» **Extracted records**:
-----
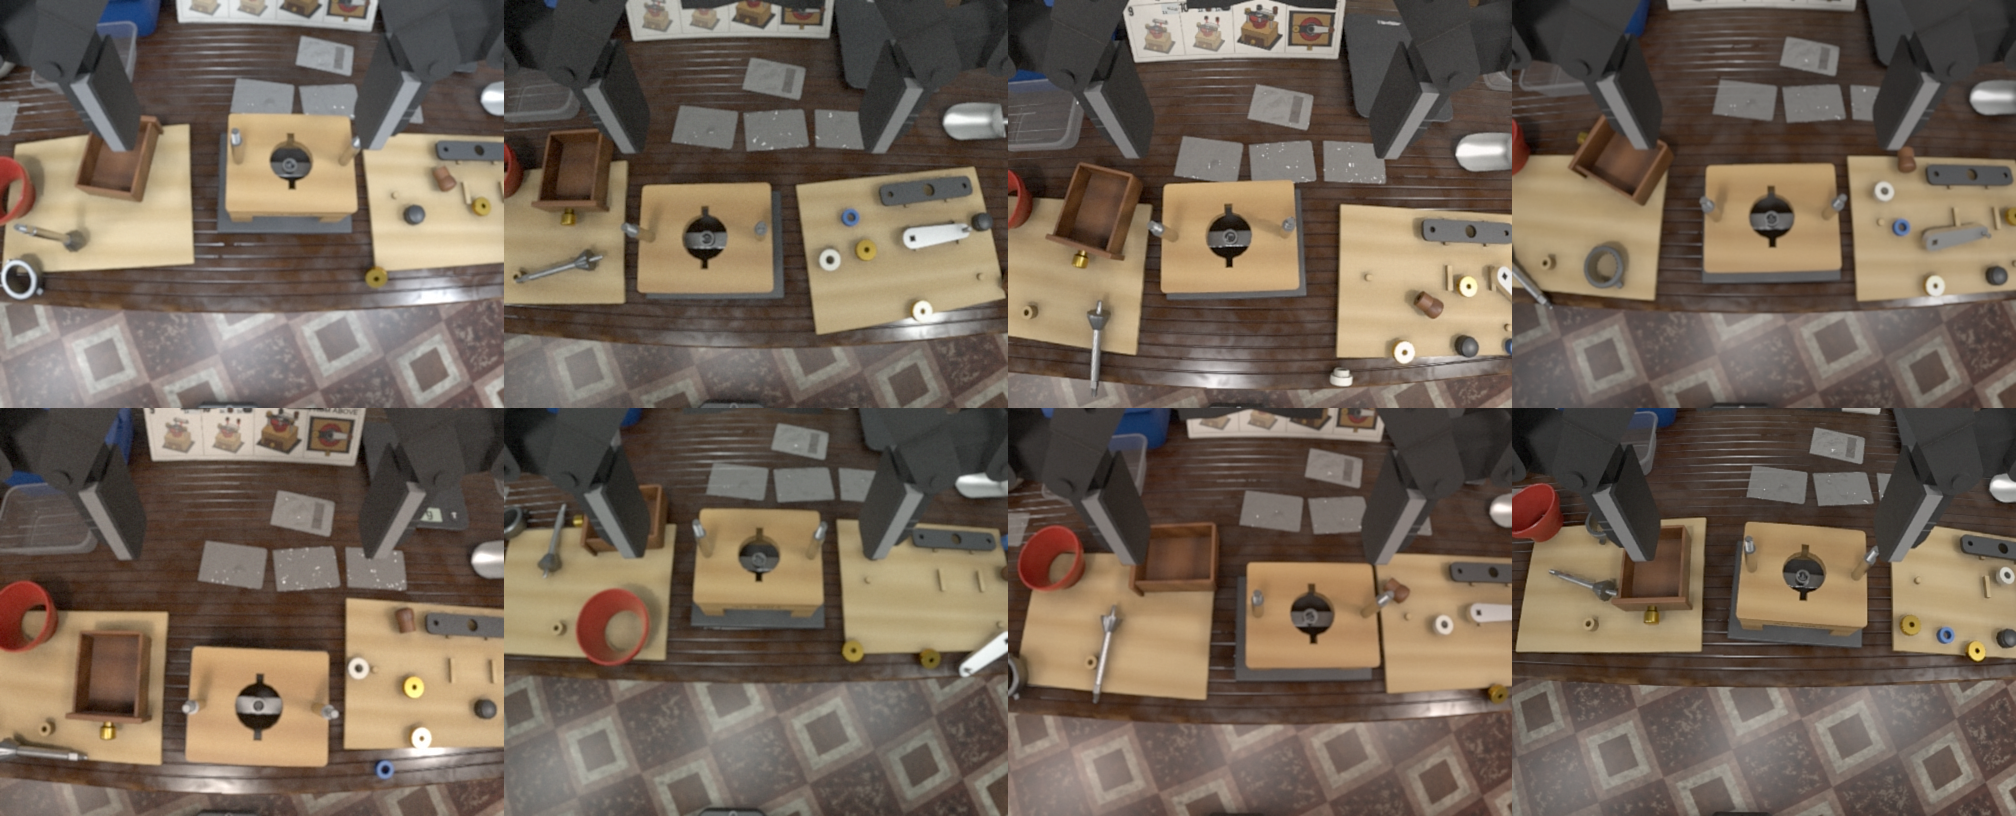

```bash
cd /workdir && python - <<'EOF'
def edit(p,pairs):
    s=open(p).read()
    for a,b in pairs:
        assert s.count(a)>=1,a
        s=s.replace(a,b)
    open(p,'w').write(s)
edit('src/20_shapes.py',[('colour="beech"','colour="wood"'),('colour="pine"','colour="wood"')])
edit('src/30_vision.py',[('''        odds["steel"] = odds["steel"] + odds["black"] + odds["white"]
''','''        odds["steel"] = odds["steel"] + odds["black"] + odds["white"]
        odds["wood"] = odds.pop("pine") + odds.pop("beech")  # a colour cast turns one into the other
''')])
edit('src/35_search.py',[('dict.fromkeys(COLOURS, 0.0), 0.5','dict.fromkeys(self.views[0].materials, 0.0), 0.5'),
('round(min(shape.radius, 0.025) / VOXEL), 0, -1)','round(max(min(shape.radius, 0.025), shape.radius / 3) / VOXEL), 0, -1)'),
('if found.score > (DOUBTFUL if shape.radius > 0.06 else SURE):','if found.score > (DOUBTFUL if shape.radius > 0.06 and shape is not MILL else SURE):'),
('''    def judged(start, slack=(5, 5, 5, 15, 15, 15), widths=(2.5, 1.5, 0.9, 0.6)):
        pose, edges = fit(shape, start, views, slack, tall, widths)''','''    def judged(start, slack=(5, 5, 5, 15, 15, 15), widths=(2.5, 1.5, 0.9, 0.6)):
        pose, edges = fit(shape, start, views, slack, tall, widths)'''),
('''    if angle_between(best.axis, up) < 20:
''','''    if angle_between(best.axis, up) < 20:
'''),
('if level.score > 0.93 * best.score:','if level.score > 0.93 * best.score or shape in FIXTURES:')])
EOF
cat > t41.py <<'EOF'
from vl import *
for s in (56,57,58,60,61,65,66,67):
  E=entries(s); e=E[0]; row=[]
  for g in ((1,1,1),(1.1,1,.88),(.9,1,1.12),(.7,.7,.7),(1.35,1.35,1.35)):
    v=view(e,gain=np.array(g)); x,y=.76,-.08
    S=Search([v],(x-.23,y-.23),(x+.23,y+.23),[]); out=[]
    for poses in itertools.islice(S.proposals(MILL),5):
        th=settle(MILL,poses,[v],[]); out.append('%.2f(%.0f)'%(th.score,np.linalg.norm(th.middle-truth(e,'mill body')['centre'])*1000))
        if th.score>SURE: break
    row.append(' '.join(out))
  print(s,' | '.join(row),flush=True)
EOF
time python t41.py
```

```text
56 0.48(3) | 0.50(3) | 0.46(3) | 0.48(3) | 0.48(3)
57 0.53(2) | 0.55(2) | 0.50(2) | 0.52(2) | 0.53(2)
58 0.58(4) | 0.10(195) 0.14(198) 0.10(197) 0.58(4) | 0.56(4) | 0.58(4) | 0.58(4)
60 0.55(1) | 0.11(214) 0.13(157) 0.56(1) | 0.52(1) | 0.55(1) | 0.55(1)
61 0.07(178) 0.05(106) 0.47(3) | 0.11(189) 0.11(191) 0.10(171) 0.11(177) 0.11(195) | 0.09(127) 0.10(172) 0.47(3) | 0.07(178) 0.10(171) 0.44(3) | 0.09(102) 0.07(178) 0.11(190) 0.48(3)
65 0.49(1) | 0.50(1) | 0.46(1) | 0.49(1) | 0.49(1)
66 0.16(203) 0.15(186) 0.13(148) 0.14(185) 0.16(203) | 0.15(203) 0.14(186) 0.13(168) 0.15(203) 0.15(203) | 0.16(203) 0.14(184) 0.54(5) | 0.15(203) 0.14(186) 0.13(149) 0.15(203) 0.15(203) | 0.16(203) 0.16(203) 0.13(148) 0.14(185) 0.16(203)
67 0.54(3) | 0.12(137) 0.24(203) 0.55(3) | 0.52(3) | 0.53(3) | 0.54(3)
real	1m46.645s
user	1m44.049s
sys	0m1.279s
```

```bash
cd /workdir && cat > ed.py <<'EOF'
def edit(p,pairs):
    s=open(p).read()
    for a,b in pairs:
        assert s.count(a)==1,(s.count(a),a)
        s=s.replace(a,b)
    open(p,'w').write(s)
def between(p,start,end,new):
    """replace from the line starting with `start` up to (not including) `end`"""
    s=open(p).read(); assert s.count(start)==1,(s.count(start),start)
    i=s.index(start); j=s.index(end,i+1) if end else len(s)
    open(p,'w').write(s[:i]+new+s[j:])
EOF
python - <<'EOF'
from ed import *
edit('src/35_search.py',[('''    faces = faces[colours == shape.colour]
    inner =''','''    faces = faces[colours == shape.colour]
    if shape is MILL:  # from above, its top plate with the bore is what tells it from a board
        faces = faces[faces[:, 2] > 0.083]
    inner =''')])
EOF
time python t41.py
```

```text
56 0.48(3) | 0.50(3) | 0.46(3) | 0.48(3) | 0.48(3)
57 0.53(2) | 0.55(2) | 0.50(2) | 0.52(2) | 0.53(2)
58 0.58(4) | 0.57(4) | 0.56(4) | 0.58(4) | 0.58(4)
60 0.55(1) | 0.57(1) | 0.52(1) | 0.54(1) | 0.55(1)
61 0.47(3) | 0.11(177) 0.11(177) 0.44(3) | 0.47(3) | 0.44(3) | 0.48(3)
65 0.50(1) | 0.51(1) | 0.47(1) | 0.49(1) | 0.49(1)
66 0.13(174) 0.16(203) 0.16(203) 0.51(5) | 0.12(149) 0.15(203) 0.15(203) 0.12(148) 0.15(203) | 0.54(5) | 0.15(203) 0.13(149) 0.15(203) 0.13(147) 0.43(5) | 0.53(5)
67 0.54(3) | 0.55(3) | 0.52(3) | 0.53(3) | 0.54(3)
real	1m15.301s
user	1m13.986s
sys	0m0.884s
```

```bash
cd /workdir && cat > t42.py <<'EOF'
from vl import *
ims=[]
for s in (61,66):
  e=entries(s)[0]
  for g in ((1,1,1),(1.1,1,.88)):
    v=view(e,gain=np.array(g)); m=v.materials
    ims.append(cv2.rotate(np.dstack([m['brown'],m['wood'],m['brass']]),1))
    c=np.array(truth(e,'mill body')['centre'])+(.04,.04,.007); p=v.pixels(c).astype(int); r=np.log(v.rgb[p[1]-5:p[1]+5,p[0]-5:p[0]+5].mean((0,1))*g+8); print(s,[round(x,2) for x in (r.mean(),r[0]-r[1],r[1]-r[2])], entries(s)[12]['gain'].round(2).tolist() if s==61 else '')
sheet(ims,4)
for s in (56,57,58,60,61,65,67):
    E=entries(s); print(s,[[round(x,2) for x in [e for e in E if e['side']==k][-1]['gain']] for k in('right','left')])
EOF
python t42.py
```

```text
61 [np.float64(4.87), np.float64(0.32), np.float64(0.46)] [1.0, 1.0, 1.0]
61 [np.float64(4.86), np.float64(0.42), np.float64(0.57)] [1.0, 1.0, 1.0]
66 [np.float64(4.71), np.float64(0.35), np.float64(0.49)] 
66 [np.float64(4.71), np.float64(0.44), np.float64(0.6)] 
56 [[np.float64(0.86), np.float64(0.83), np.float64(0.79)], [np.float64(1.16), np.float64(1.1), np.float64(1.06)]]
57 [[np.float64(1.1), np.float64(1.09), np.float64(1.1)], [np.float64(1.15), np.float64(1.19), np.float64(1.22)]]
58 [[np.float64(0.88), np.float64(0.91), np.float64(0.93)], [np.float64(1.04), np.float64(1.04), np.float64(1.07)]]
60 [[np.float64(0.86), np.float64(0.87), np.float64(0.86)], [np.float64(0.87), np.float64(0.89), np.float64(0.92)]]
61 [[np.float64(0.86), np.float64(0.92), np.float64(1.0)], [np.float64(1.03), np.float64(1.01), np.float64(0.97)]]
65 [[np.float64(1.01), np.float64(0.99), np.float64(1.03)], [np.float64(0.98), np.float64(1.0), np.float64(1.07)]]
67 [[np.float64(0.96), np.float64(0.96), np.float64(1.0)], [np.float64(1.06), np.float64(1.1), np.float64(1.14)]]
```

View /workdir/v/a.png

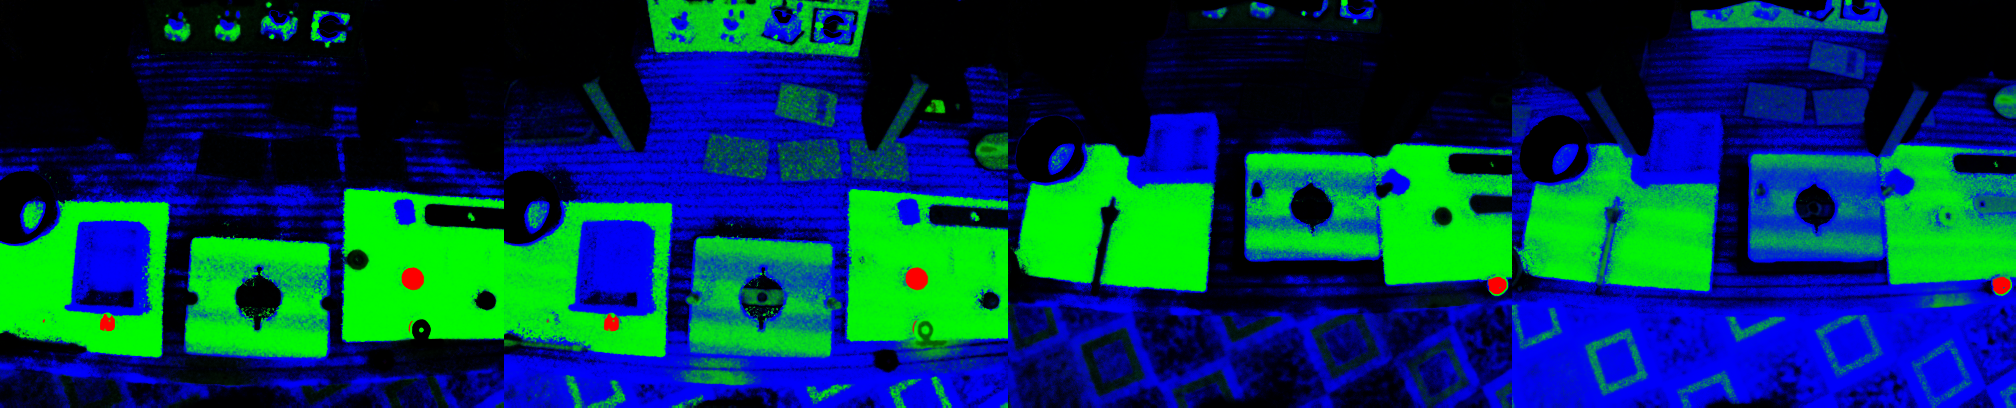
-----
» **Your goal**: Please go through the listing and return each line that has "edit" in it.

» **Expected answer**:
def edit(p,pairs):
edit('src/20_shapes.py',[('colour="beech"','colour="wood"'),('colour="pine"','colour="wood"')])
edit('src/30_vision.py',[('''        odds["steel"] = odds["steel"] + odds["black"] + odds["white"]
edit('src/35_search.py',[('dict.fromkeys(COLOURS, 0.0), 0.5','dict.fromkeys(self.views[0].materials, 0.0), 0.5'),
def edit(p,pairs):
edit('src/35_search.py',[('''    faces = faces[colours == shape.colour]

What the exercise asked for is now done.